Before we get too deep into the business of dissecting this record, let’s first dispense with the giant elephant in the room—that it is a very rare, curious anomaly to have an individual like Aaron Vance in the country music world because he’s one of those minorities of country artists … who actually plays authentic country music.
Aaron Vance was born on Christmas Day as the son of a preacher man. So from an early age, the Mississippi native would spend Sunday’s singing in pews, and was forced to move often as his father traversed the South leading new congregations. The churches of Mississippi, and Vance’s truck-driving grandfather who listened to Hank Williams and George Jones while a young Aaron would ride shotgun inspired Vance’s traditional-leaning love for country music. Always the new kid, and always a rare bird due to his love for older country, Aaron had to learn both self-reliance, and sticking to who you are from an early age.
Whenever you find an artist who doesn’t fit in the stereotypical mold of what we expect certain music artists to be, that’s when you know you’ve found someone with true passion because they’ve had to overcome those stereotypes and sideways glances when it might be easier to just fold and move on to something else.
Aaron Vance has that passion, and it comes through in his music. He’s not new to country music, even if he’s new to you. Shifting Gears is Vance’s third release since 2012, and arguably his most traditional. Where his early records featured a full range of electric country music production, Shifting Gears is a stripped down affair, with the primary instrumentation being acoustic guitar, fiddle, harmonica, and bass. No drums or electric guitar make it on this record. And you might also regard it has Aaron Vance’s most personal work to date, specifically with the title track which is written directly from Vance’s vantage and narrative.
Vance has been on the radar of Saving Country Music for a while, and his music has always been really enjoyable to listen to from a true country fan’s perspective. But the one concern was that Aaron was maybe a little too passionate about old country songs, and instead of putting his own personal stamp on the music, was more about interpreting songs and themes in country that he loved in a new manner. Aaron Vance is a great singer, has good structure and great melodies to songs that he writes himself. But what is it that separates him from the music we’ve already heard in country before?
Shifting Gears, though a really enticing record that doesn’t take any time to warm up to and immediately delivers that pure country enjoyment, has songs like “Nighttime Is the Right Time,” which is very similar to the song of the same title from Ray Charles. Same can be said for “Good Lord Willing,” which makes use of the oft called-upon “If the good Lord’s willing and the creek don’t rise” line in country. These songs are easily to love because the sentiments are timeless and Vance’s interpretation is solid, but they don’t hold the type of originality you look for to denote country music that’s not just good, but great.

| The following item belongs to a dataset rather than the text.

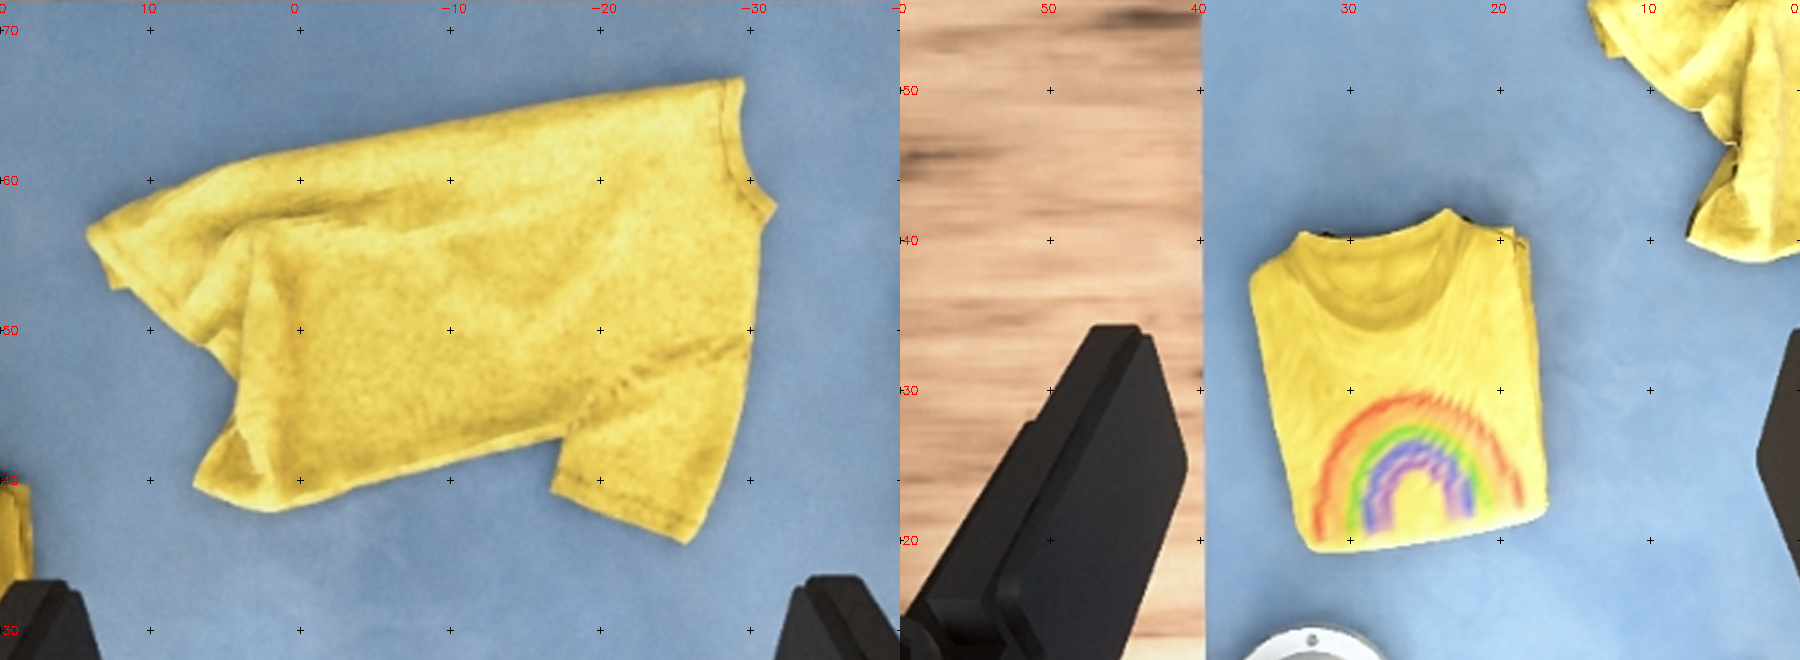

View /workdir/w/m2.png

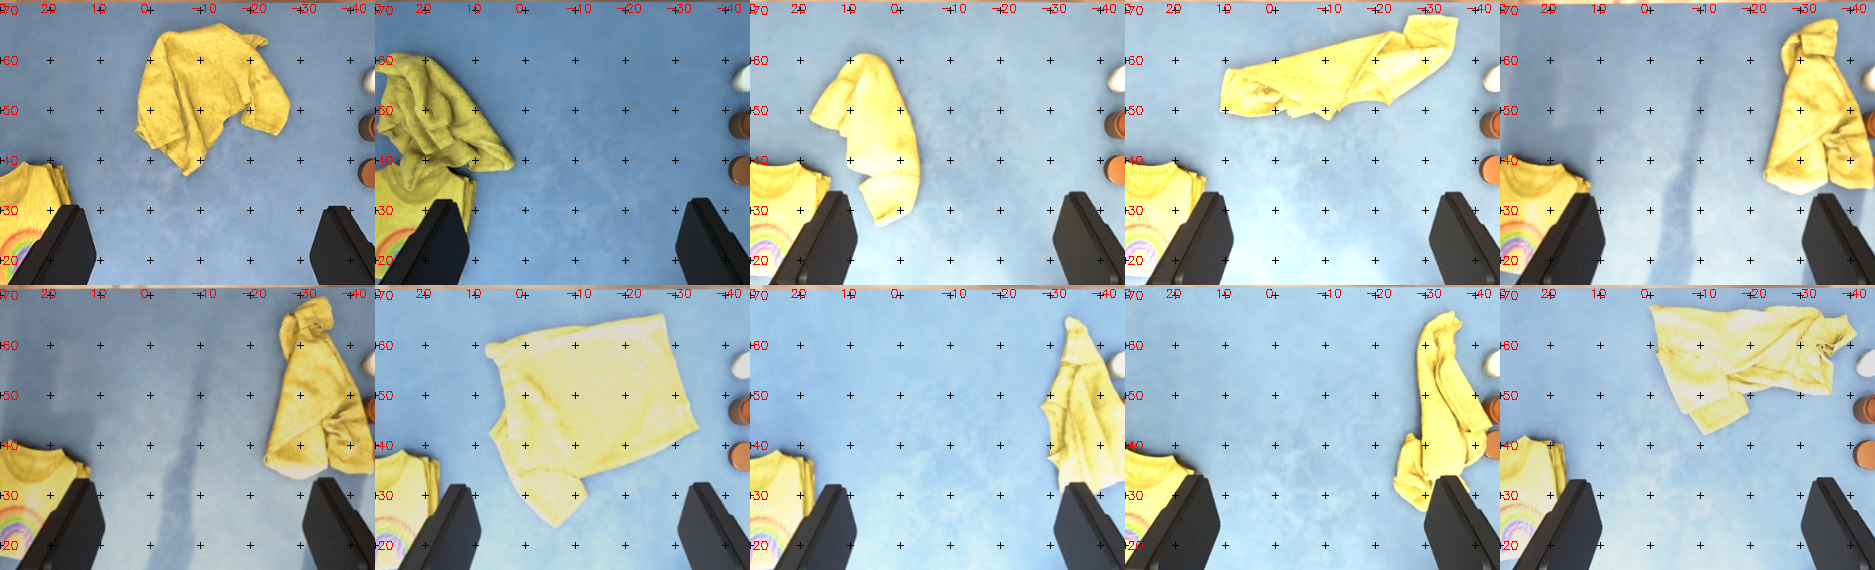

Yet that’s where the title track of this record comes in, and Aaron Vance proves he’s capable of pulling from his personal story, which is where you find the best inspiration for songwriting that results in not just the tapping of toes, but a real engagement with the audience. Even if listeners can’t identify specifically with the story, they identify that the story is something real and personal, and it give the song that extra bit of soul and interest to turn a good song great. The song “Shifting Gears” proves Aaron Vance has the capability of being a more original and engaging songwriter, he just needs to develop that part of his music to go along with all the really fun songs that take a new twist on older themes.
It’s great to see performers like Aaron Vance playing country music. Because we need those minority artists … you know, those that actually have the gall to play actual country music … keeping the roots deep and the spirit alive.